Saturday, October 15, 2016

Vancouver Dance History (2006-2016): Post 27

Yesterday we didn't have an interview subject booked, so Justine volunteered to recount her dance history to Alexa and I. This is something that the three of us are each supposed to do before this project is over. Mine will be very short.

Justine has been in Vancouver exactly a decade, arriving in 2006 with her partner, Josh Hite, who was starting an MFA at UBC. At this point, as Justine noted, she thought she had retired from dance, leaving behind a long career in Toronto without much regret (more on this below), as well as fourteen months in Los Angeles when she danced for two companies/entertainment franchises that seemed the antithesis of her rigorous contemporary training. The first was Diavolo Dance Company, which combined dance, acrobatics and circus arts, and whose death-defying stunts on stage were always preceded by cult-like backstage circle in which company members were required to say "I will die for you" (Justine recounted a terrifying story of a forward leap off a rocking boat that she had to do, but without the normal counter-ballast because one of her fellow members' feet had been crushed by the weight of the boat). The second troupe was called Hot Thing, and involved women in fishnets and short shorts doing the splits and lots of bootie pops at various celebrity clubs around LA.

After all of this, upon arriving in Vancouver Justine was quite content to be waitressing at Rangoli instead of dancing professionally. But eventually, through a connection with one of her former teachers at Ryerson in Toronto (where Justine did her post-secondary dance training), she was invited by Artemis Gordon at Arts Umbrella to sub for some of the classes normally taught by Yannick Matthon, who was at that time very often on the road with Crystal Pite and Kidd Pivot. Gordon then invited Justine to join as a full-time faculty member, and also to help her run the school administratively. Justine said that it was an insane amount of work and that the teaching was very hard, but that it made her a better dancer. It was also while at Arts Umbrella that Justine met Emily Molnar, John Alleyne (with whom she collaborated on a section of The Four Seasons), and various of the then company members of Ballet BC--an institutional connection that Justine maintains to this day.

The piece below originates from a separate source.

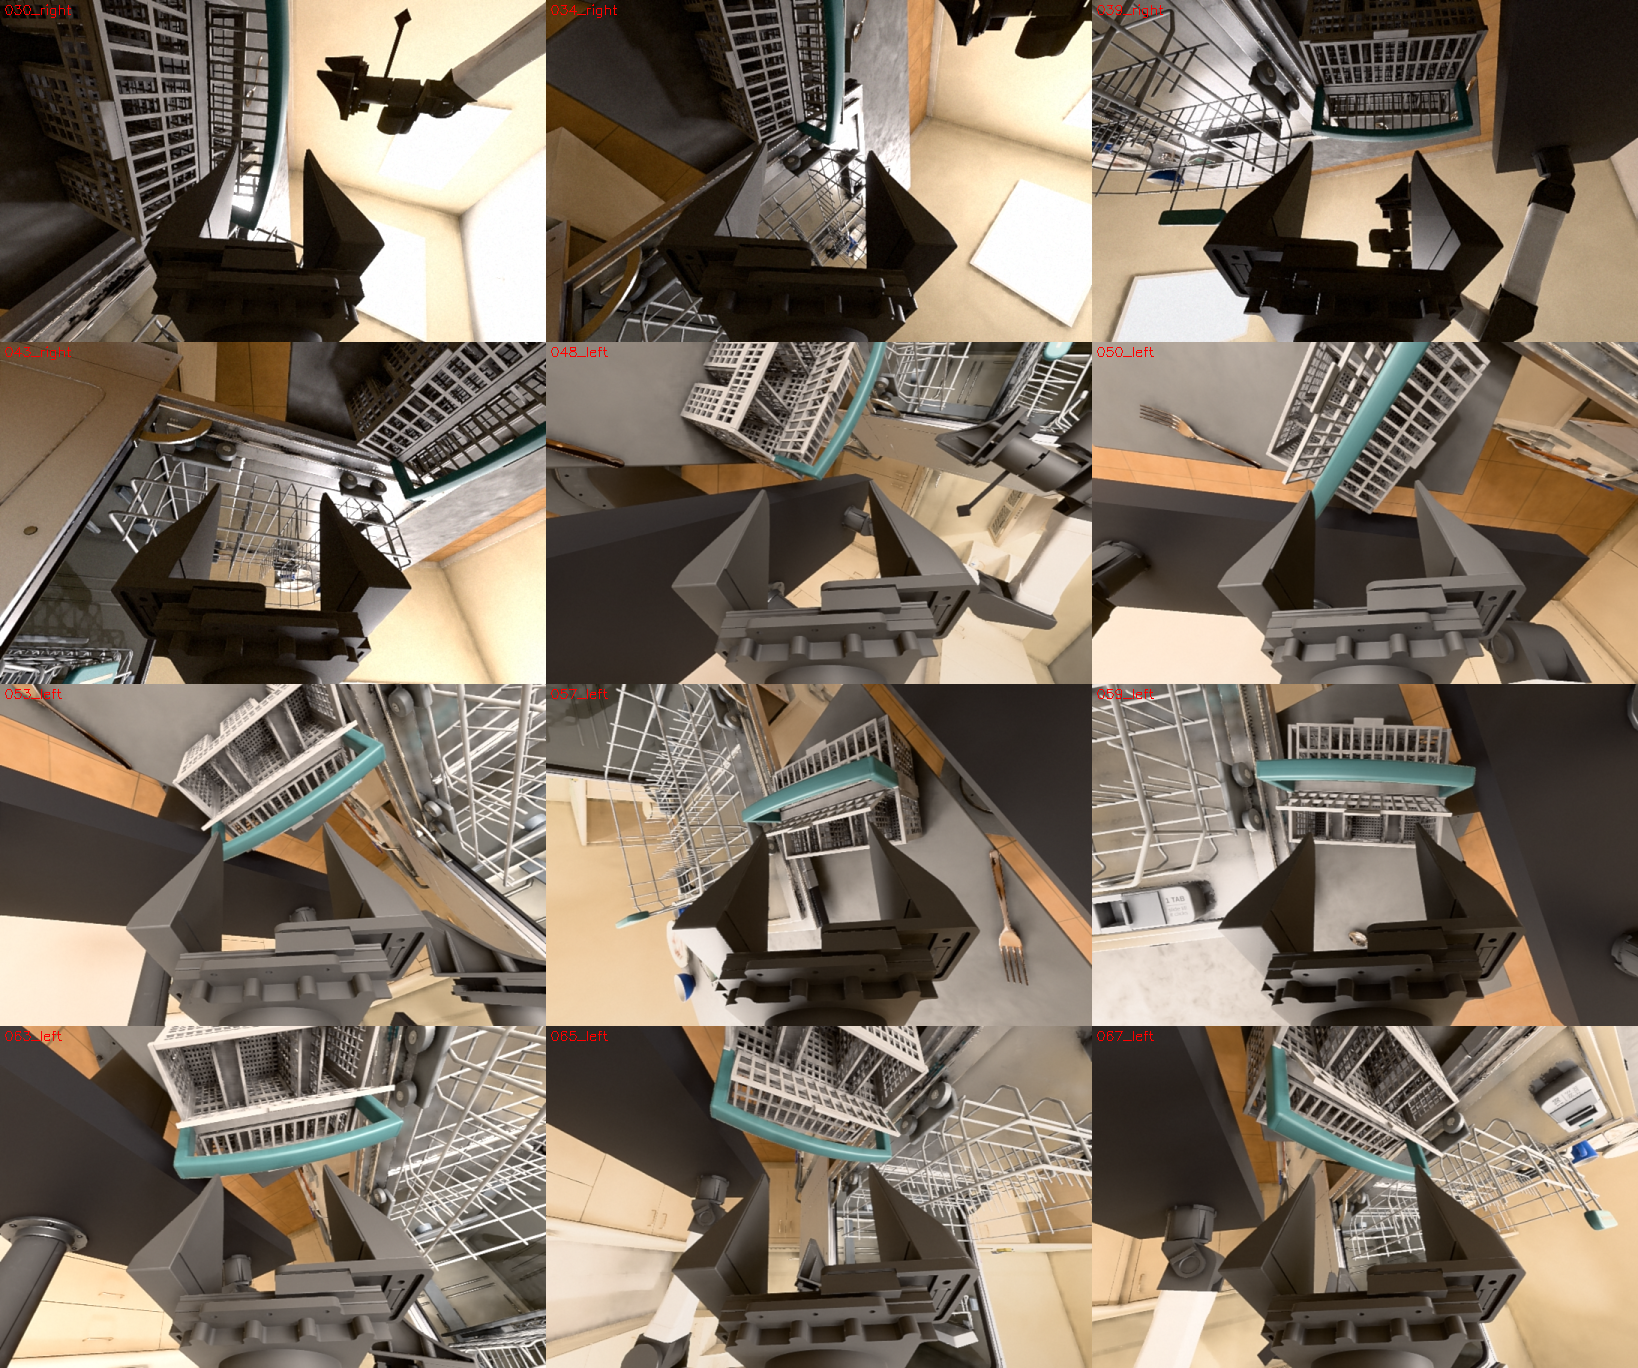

Indeed, one of Justine's first choreographic forays in Vancouver was to remount a section of a duet she had created in Toronto on herself and recently retired Ballet BC rehearsal director Sylvain Senez for the 2009 iteration of 12 Minutes Max (which was curated by Joyce Rosario and Tanya Marquardt). The piece got picked up by Donna Spencer for the Dancing on the Edge Festival, and together with new work that Justine was creating with her partner Josh--notably, Copy, a performance-cum-installation at the Roundhouse that featured, among others, Megan and Vanessa Goodman, Molly McDermott and Laura Avery--Justine suddenly found herself making dances again, albeit in a way (and primarily as a result of her interdisciplinary collaborations with visual artists like Josh and Jen Wei and Brendan Fernandes and Kristina Lee Podevsa) that was fundamentally different in its conceptual focus from what she had previously understood dance to be.

Parallel to this Justine was also teaching, offering a class in contemporary technique at Harbour Dance (then the only such class in the city), and collaborating with Day Helesic to launch what would eventually become Working Class (now overseen by the Training Society of Vancouver and run out of The Dance Centre). And she was dancing in other folks' work, including Jennifer Mascall's White Spider, Company 605's The Inheritor Album, Tara Cheyenne Friedenberg's Highgate, and pieces by Wen Wei Wang, Claire French, Science Friction (Farley Johansson and Shannon Moreno), and others.

It was only after narrating her most recent dance history that Justine circled back to her time in Toronto, which began with her joining Robert Desroisers' eponymous dance theatre company upon graduation from Ryerson. During her years in the company, which toured regularly, she learned that nothing gets easier, you only become a better dancer. She also recounted stories of lost passports in Miami and drunken pool accidents in Bermuda. Interestingly, Justine framed her early career in Toronto in the context of her post-Vancouver returns to the city for the collaborative peer-to-peer choreographic and teaching workshops/explorations/creative exchanges 8 Days and Love In, which she noted have been so instrumental to the dance relationships she has formed in the past decade.

To this end, in answering the "Why Vancouver?" question Justine noted that the collaborators she now has in Toronto (including Jenn Goodwin, Heidi Strauss, Julia Sasso, and others) are a result of what she's done since moving to Vancouver. While initially Justine had absolutely no intention of staying here, she stated that she now has a deep support network, and that she also wouldn't be making the kind of work she's making if she hadn't come to the city. She likewise affirmed that for her the future is exciting and potentially limitless, not least because of a new generation of "badass dancers" for whom ideas of expanded choreographic practices are just a given and who have access to a range of resources that weren't available a decade ago. The key, according to Justine, is just to learn to share those resources and, in so doing, to do less in order to do more.